Introdução: Por que GraphQL em Go com gqlgen?
GraphQL é uma linguagem de query moderna que permite aos clientes solicitar exatamente os dados que precisam, nada mais, nada menos. Quando comparado a REST APIs tradicionais, GraphQL reduz significativamente o over-fetching e under-fetching de dados. Go é uma linguagem compilada, rápida e eficiente, ideal para construir APIs de alta performance. O gqlgen é um gerador de código GraphQL para Go que segue a abordagem schema-first, significa que você define primeiro o contrato da sua API no schema GraphQL, e então o gqlgen gera código tipo-seguro para você implementar.
A abordagem schema-first é poderosa porque estabelece um contrato claro entre cliente e servidor antes de qualquer implementação. Você não fica preso a estruturas Go específicas; em vez disso, define o que sua API deve fazer, e o gqlgen cria as interfaces e tipos necessários. Isso torna o desenvolvimento mais organizado, previsível e menos propenso a erros de tipo em tempo de execução.
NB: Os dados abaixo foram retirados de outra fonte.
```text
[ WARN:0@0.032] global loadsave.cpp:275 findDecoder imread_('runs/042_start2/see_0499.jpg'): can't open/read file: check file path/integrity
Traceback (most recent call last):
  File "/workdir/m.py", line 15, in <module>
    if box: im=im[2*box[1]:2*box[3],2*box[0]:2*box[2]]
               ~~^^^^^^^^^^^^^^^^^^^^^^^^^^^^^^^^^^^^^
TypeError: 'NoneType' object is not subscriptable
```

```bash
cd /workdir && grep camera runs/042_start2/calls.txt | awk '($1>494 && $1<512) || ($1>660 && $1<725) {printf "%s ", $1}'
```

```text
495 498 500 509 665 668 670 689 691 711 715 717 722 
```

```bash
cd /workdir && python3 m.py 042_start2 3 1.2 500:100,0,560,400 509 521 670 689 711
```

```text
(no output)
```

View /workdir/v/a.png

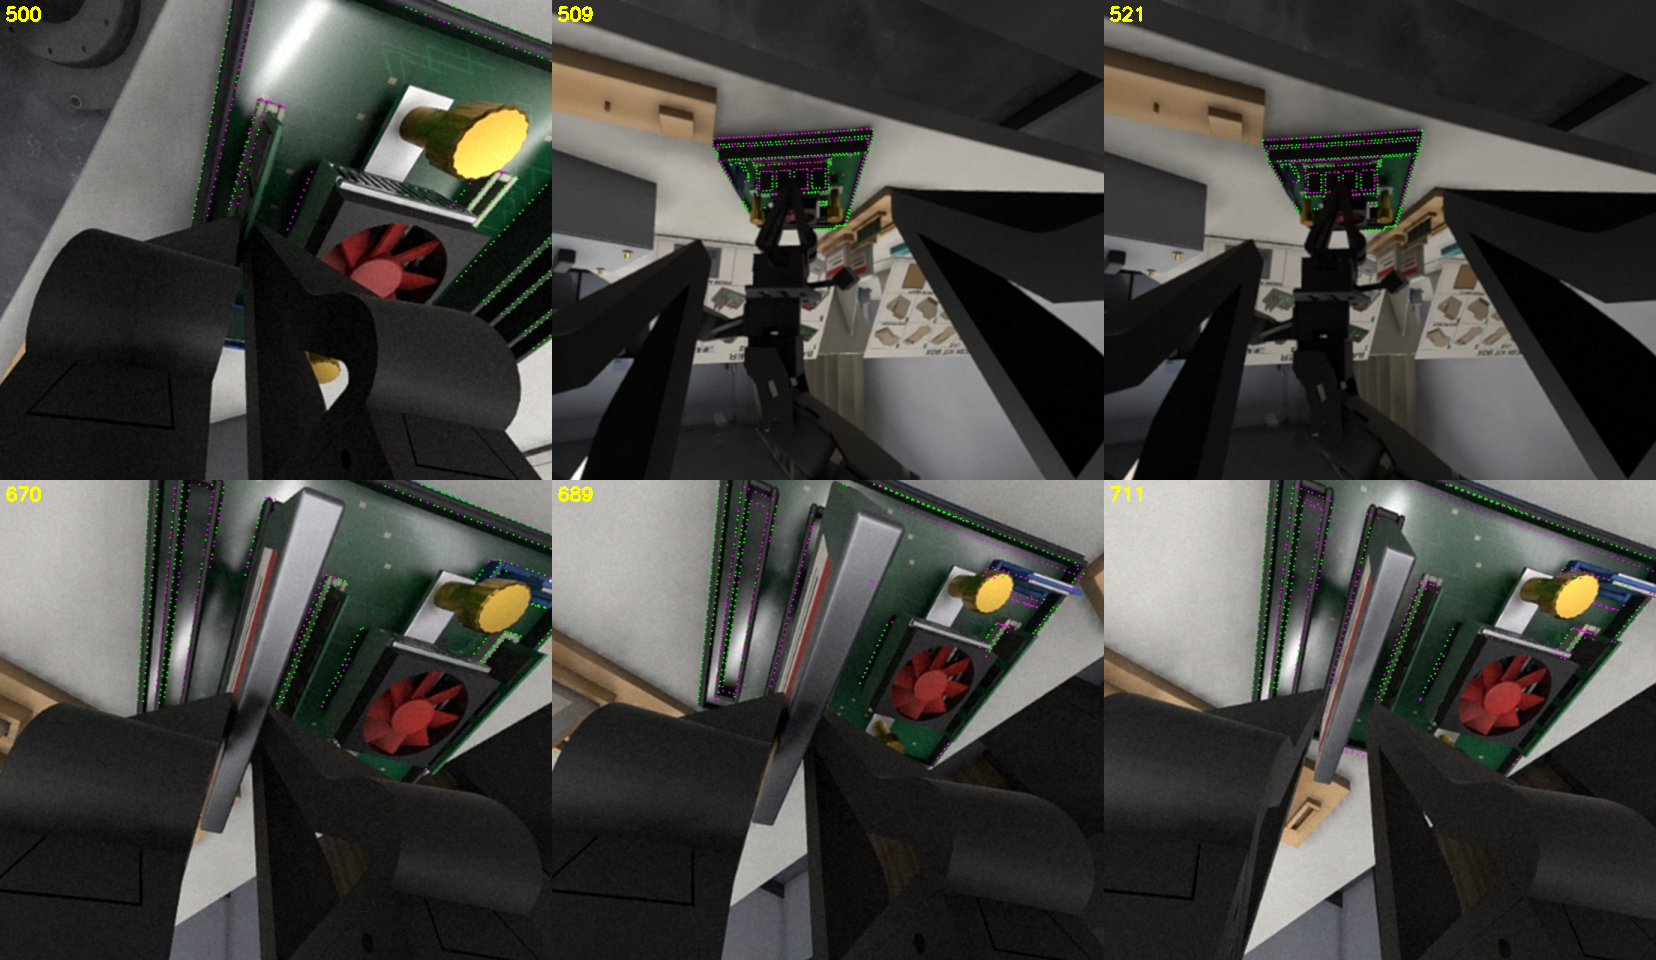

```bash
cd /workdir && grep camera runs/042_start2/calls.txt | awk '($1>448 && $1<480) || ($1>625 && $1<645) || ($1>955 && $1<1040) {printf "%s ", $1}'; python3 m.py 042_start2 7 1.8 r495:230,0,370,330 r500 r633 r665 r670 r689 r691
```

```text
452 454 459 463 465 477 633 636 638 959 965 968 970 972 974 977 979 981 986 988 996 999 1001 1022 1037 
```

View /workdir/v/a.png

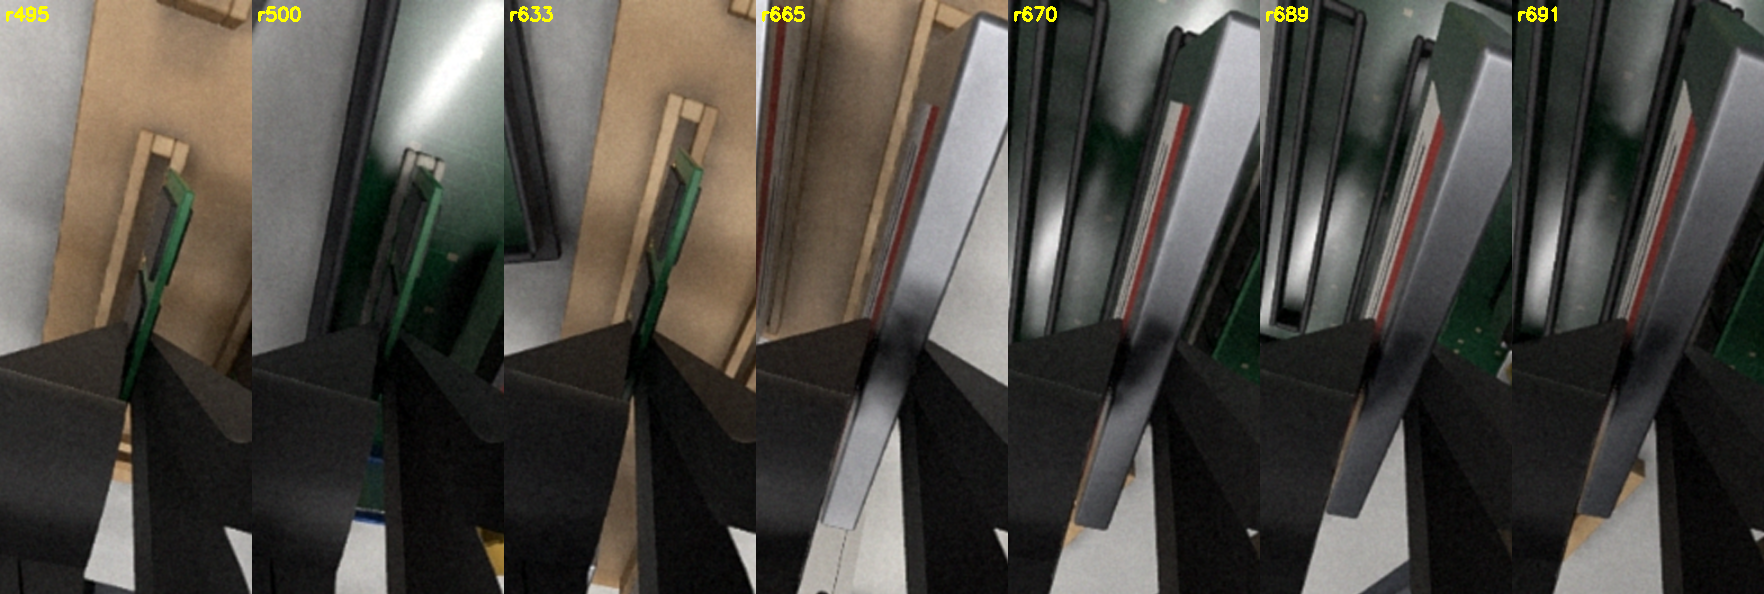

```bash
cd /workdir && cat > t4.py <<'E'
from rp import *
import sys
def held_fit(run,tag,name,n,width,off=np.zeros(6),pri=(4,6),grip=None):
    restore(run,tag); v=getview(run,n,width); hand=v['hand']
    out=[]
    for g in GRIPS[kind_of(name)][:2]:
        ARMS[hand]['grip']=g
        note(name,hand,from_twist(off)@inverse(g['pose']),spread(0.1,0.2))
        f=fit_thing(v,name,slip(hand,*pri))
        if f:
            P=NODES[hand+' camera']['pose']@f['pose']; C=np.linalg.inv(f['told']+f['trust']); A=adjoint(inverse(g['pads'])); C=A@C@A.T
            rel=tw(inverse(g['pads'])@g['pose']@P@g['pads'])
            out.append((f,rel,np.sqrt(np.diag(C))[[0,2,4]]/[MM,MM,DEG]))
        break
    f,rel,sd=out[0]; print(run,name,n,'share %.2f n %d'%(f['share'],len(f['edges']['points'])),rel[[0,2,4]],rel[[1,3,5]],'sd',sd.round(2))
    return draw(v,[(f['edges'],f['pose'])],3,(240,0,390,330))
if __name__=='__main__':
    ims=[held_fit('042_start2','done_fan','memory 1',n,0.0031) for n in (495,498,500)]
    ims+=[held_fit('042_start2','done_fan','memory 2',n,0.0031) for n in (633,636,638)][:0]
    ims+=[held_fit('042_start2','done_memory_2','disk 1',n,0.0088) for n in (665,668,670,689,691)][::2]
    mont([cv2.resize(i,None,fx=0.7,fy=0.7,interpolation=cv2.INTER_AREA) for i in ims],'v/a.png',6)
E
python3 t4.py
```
Vou guiá-lo através do processo completo: desde a instalação, passando pela definição do schema, até a implementação dos resolvers com tipagem completa.
Configuração do Projeto e Instalação
Preparando o Ambiente
Comece criando um novo diretório para seu projeto e inicialize um módulo Go. Você precisará do Go 1.16 ou superior instalado em sua máquina. O gqlgen foi projetado para funcionar com a estrutura padrão de projetos Go, então mantenemos uma organização simples e clara.
mkdir meu-graphql-api
cd meu-graphql-api
go mod init github.com/seu-usuario/meu-graphql-api
Agora instale o gqlgen. A forma recomendada é adicioná-lo como uma dependência indireta através de um arquivo tools.go:
// tools.go
//go:build tools
// +build tools
package main
import (
_ "github.com/99designs/gqlgen"
)
Execute go mod tidy para baixar a dependência. Depois, crie o arquivo de configuração:
go run github.com/99designs/gqlgen init
Este comando cria:
- gqlgen.yml — configuração do projeto
- graph/schema.graphqls — seu schema GraphQL
- graph/model/models_gen.go — modelos gerados
- Pastas de suporte como graph/resolver.go
Estrutura do Projeto
A estrutura final fica assim:
meu-graphql-api/
├── go.mod
├── go.sum
├── gqlgen.yml
├── graph/
│ ├── schema.graphqls
│ ├── model/
│ │ └── models_gen.go
│ ├── resolver.go
│ └── schema.resolvers.go
├── server.go
└── tools.go
O arquivo gqlgen.yml é o coração da configuração. Ele mapeia seus tipos GraphQL para tipos Go e define como o código é gerado. Por padrão, ele está bem configurado, mas você pode customizá-lo conforme necessário para controlar namespaces de pacotes, caminhos de saída e comportamentos de geração.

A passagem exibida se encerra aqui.